Pat Minick and the Hustler, doin' their thang ...
“Arnie Behling was available, but we remembered that he’d one time turned the Ramchargers car upside down on the return road [trying to make a U-turn] at a match race. Minick knew all about that and didn’t want him to drive it because it was all we had; it wasn’t like we had two or three cars. ‘Jungle’ said, 'Ah, Arnie’s fine; I’ll let him drive my car, and I’ll drive yours. We said, ‘[Heck] yeah!’ ‘Jungle’ was probably one of the most natural drivers ever born. He ended up driving our car and won the race, Behling drove his car and didn’t crash it, so everyone was happy.”
Racing at Southeastern was done on the 1,000-foot distance (another reason Klinger sent the pic), and Liberman beat Richard Tharp and the Blue Max on a holeshot in round one, 6.76 to 6.74, but the other two rounds weren’t reported. The final-round combatants were determined on a points basis, and Liberman squared off against Tommy Grove and took the victory with a 6.65.

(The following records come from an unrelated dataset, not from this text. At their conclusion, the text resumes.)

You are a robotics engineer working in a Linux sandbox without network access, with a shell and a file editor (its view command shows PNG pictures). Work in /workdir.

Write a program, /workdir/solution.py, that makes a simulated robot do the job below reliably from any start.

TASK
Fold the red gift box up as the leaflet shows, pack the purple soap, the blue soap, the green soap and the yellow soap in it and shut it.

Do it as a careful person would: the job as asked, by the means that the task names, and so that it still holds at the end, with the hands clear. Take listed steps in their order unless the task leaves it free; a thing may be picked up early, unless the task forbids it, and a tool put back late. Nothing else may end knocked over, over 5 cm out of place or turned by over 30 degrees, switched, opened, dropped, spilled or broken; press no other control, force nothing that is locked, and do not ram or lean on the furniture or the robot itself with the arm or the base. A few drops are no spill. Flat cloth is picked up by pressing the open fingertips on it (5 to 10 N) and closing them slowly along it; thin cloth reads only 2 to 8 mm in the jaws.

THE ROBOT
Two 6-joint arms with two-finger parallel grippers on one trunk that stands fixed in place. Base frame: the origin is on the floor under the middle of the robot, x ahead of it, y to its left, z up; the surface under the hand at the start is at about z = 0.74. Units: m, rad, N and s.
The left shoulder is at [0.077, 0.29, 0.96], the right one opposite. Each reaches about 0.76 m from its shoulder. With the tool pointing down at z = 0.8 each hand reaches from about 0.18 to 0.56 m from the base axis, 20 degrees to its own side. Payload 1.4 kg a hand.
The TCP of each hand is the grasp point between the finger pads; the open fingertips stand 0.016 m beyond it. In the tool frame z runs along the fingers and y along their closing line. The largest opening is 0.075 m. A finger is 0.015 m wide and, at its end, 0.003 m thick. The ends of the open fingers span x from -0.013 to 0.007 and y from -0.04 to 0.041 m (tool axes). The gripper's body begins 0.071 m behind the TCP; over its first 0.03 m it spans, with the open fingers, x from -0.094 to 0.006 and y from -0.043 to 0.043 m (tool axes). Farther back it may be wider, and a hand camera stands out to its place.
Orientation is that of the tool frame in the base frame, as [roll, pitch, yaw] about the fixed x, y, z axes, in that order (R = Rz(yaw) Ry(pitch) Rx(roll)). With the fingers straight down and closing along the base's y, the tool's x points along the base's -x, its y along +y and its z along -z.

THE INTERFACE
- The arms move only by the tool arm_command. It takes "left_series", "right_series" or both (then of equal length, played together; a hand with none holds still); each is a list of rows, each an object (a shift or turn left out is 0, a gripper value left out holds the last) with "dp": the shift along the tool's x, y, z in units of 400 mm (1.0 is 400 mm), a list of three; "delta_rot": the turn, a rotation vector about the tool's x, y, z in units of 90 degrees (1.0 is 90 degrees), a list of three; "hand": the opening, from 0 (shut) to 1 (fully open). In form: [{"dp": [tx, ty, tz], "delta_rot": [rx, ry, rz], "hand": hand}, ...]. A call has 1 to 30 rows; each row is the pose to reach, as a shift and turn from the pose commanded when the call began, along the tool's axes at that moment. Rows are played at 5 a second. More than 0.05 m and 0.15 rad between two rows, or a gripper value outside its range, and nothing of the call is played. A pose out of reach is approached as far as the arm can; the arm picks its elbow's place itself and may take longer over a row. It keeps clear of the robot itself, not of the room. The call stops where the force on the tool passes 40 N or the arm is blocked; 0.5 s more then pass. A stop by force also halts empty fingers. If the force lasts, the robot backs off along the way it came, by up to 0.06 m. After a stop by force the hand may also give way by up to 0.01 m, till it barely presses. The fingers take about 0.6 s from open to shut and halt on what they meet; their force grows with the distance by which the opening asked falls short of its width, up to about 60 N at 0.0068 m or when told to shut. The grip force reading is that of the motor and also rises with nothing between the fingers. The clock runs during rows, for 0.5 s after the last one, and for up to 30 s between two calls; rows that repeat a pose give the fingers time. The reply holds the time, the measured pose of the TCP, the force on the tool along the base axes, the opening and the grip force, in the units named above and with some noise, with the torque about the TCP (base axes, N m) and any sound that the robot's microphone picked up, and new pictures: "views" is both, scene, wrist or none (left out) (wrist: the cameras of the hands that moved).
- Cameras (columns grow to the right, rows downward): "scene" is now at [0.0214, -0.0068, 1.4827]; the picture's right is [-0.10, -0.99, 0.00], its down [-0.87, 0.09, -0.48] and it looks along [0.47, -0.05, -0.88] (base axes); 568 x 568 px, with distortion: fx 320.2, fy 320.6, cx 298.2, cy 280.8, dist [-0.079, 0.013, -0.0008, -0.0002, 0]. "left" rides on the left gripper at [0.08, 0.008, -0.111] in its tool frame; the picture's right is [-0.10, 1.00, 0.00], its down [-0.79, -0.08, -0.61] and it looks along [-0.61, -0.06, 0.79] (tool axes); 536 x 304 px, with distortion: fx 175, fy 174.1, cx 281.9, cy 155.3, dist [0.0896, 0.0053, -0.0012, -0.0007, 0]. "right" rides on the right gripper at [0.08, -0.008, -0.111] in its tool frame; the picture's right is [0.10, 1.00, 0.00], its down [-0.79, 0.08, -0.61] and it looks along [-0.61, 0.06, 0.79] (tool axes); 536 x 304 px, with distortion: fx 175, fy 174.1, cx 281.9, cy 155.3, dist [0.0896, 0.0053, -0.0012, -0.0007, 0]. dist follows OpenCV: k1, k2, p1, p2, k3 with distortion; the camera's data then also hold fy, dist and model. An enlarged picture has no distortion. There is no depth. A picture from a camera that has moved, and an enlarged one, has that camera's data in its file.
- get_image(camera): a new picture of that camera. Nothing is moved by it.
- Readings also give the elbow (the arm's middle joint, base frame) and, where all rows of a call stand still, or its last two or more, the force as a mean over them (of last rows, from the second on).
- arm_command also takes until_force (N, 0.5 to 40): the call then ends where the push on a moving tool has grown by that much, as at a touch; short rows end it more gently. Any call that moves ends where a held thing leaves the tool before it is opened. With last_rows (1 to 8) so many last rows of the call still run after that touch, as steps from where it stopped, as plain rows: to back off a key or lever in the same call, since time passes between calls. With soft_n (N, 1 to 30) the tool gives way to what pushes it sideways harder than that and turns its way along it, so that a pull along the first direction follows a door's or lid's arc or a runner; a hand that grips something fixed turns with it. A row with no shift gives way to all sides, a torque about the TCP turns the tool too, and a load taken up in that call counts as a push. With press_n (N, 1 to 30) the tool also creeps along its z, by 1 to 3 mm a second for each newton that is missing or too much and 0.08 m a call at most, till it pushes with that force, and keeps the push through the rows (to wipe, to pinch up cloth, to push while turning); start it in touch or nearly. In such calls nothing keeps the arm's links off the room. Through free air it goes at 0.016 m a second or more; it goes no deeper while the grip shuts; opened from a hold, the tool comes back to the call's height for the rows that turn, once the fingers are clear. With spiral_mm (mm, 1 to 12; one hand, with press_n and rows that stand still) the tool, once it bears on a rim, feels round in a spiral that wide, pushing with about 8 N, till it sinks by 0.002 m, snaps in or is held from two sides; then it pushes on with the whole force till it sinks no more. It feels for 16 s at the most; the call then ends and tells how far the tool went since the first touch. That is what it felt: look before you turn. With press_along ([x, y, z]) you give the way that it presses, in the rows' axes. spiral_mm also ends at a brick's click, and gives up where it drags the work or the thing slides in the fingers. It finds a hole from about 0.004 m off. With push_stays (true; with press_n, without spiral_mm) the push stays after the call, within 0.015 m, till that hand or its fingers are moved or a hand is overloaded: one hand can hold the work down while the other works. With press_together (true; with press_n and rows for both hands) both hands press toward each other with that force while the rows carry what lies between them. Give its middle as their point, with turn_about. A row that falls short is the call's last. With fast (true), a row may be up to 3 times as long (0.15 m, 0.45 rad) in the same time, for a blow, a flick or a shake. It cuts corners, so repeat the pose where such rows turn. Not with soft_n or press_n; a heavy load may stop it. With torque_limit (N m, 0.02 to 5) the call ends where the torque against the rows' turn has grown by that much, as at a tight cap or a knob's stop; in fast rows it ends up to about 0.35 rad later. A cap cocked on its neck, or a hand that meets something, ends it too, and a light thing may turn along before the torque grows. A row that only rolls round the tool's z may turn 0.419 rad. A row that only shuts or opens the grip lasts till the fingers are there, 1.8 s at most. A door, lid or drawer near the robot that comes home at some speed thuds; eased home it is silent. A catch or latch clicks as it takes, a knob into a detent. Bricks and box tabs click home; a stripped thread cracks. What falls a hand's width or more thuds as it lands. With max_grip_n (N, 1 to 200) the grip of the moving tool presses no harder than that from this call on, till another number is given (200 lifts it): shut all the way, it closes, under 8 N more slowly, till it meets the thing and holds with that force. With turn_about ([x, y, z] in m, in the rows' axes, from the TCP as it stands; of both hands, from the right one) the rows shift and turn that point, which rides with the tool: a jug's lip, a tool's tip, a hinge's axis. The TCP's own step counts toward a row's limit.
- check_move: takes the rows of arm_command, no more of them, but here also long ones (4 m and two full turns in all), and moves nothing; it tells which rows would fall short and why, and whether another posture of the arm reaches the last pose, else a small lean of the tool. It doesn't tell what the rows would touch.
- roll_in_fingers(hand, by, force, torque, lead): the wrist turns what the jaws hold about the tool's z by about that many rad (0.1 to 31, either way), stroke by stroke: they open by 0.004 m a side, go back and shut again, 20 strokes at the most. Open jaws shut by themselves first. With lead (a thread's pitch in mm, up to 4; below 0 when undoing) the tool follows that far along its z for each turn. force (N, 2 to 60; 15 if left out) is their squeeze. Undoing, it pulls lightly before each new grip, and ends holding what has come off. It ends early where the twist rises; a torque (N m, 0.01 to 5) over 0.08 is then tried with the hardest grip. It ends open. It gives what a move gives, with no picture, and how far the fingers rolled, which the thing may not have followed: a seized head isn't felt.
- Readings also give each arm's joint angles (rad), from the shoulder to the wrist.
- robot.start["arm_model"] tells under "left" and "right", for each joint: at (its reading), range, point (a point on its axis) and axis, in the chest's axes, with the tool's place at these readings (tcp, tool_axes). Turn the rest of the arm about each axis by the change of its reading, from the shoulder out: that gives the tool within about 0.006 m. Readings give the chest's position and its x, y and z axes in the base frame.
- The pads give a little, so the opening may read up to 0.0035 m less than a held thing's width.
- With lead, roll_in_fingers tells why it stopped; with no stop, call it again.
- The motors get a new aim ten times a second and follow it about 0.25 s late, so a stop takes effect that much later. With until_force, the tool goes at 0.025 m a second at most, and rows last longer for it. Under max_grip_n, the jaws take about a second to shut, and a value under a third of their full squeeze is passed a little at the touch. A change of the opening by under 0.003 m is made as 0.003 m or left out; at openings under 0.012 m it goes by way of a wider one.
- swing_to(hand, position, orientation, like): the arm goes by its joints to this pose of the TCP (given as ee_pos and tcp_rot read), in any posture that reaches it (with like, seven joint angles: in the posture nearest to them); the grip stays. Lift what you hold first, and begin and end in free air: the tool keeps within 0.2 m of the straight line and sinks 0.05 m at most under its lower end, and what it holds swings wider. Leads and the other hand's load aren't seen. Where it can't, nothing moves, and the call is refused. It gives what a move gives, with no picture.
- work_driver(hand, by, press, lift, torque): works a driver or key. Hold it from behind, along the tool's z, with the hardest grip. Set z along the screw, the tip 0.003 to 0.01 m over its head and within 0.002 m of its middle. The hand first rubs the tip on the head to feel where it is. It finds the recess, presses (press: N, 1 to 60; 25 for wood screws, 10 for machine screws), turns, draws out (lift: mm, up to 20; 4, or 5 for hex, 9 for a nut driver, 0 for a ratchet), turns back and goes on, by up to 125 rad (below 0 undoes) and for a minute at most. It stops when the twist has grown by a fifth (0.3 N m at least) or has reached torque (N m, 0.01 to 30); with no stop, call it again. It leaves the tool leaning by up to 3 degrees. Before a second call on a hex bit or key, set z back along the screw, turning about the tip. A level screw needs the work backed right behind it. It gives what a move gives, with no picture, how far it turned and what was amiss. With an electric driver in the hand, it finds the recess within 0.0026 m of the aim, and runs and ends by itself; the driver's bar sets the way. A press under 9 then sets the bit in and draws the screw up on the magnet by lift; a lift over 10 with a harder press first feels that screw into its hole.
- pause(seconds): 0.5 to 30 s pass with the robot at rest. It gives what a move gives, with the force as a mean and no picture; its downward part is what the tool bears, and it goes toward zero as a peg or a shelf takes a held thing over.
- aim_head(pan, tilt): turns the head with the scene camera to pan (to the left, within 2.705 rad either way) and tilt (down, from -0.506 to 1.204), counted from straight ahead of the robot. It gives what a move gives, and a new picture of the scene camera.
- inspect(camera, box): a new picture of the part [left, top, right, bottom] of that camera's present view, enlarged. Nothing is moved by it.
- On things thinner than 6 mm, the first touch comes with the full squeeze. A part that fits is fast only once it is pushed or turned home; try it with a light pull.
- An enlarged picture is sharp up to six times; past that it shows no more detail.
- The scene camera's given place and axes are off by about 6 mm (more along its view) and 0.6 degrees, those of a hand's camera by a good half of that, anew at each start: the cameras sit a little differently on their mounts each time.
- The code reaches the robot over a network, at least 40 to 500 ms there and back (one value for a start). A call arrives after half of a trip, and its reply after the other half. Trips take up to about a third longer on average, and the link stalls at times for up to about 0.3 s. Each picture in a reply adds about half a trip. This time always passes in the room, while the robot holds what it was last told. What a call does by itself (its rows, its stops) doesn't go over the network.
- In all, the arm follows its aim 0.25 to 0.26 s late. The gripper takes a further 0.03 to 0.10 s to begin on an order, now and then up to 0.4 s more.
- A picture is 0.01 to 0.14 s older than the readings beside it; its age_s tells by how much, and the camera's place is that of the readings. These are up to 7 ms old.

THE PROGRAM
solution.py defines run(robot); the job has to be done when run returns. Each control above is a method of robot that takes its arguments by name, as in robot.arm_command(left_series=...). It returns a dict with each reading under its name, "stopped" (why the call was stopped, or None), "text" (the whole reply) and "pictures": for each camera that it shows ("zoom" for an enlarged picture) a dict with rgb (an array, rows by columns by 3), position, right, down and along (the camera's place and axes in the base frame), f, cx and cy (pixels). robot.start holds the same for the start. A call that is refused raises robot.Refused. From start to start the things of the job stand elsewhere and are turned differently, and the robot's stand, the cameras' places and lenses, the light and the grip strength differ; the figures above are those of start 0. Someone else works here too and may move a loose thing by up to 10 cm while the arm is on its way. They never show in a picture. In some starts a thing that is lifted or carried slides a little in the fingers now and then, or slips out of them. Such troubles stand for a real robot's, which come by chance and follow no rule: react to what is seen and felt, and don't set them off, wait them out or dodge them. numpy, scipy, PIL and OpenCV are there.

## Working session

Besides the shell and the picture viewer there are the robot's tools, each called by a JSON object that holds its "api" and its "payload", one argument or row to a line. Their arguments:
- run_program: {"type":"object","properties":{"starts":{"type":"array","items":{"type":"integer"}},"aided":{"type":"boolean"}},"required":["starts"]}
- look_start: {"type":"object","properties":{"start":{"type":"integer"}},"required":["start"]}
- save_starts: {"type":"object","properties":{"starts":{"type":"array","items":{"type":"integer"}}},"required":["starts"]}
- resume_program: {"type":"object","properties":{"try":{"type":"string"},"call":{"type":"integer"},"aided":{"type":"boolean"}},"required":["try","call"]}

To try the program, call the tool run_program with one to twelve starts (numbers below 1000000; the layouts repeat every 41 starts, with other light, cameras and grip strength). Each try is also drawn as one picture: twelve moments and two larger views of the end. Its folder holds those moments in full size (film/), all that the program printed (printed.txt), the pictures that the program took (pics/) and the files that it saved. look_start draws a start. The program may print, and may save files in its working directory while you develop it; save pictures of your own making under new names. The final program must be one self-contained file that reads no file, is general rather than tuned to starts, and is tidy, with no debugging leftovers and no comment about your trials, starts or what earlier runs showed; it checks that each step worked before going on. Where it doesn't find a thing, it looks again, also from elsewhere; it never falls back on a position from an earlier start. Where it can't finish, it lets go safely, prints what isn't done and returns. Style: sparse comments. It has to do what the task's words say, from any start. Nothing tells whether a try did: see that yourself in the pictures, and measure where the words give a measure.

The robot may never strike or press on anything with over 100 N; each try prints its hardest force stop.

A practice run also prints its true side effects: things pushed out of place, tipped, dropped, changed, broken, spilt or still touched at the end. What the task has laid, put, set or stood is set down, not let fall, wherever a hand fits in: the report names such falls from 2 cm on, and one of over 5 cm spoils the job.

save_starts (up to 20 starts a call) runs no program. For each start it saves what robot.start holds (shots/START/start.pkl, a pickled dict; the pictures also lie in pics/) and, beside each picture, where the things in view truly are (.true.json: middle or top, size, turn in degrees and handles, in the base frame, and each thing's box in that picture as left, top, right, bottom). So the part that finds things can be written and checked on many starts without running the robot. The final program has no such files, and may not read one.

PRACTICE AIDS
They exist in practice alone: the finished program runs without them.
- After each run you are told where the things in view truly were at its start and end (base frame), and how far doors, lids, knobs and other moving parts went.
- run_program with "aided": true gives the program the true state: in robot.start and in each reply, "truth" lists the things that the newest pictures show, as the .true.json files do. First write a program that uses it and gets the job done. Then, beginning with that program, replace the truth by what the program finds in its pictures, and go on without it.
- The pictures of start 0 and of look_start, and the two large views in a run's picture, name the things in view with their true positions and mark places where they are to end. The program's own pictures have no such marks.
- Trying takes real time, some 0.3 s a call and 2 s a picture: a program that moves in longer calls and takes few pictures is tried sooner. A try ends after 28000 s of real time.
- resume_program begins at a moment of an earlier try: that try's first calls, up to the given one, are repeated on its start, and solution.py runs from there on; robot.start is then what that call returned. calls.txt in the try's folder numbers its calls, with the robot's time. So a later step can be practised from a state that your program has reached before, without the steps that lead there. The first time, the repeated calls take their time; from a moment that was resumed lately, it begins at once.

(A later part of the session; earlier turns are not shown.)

Coil and “Jungle,” by the way, were good buddies from crisscrossing the country for years, and the Chi-Town gang would stay at Liberman’s place in Westchester, Pa., while on the East Coast, and Liberman often would camp out at Coil’s place during his Midwest forays.
Coil had actually driven the Charger even before that, in its maiden outing for a four-wide event at Rockford Dragway. The Chi-Town team also brought its predecessor, a Barracuda (which had been sold to Herman Lesmeister, but the team was still in possession of), just in case the new Charger wasn’t up to speed. Minick made checkout passes in the new car in the morning and all was fine, but when one of the other cars didn’t show, track manager Ron Leek asked the Hustler crew to use the old car to round out the quartet.
“Herman wasn’t keen on me driving his car, so Minick drove the old car, and I drove the new car, and everyone survived,” said Coil. Turns out that Coil also had driven the Barracuda on a couple of occasions and had even driven the altered-wheelbase car that Farkonas and Minick had before the Hustler.
A million-mile miracle
Before it was boxed by Austin Coil in the winter of 1975-76, the Chi-Town truck was a conventional ramp truck.
With all of the excitement the last few years about Prudhomme restoring his and Tom McEwen’s ramp trucks, while I had Coil on the line, I asked him whatever became of the notorious Chi-Town Hustler box-style ramp truck that was the team’s trademark through its barnstorming days clear up through its two world championships, when it was an aging anachronism in an era of 18-wheel tractor-trailers and even fifth-wheel Chaparral trailers.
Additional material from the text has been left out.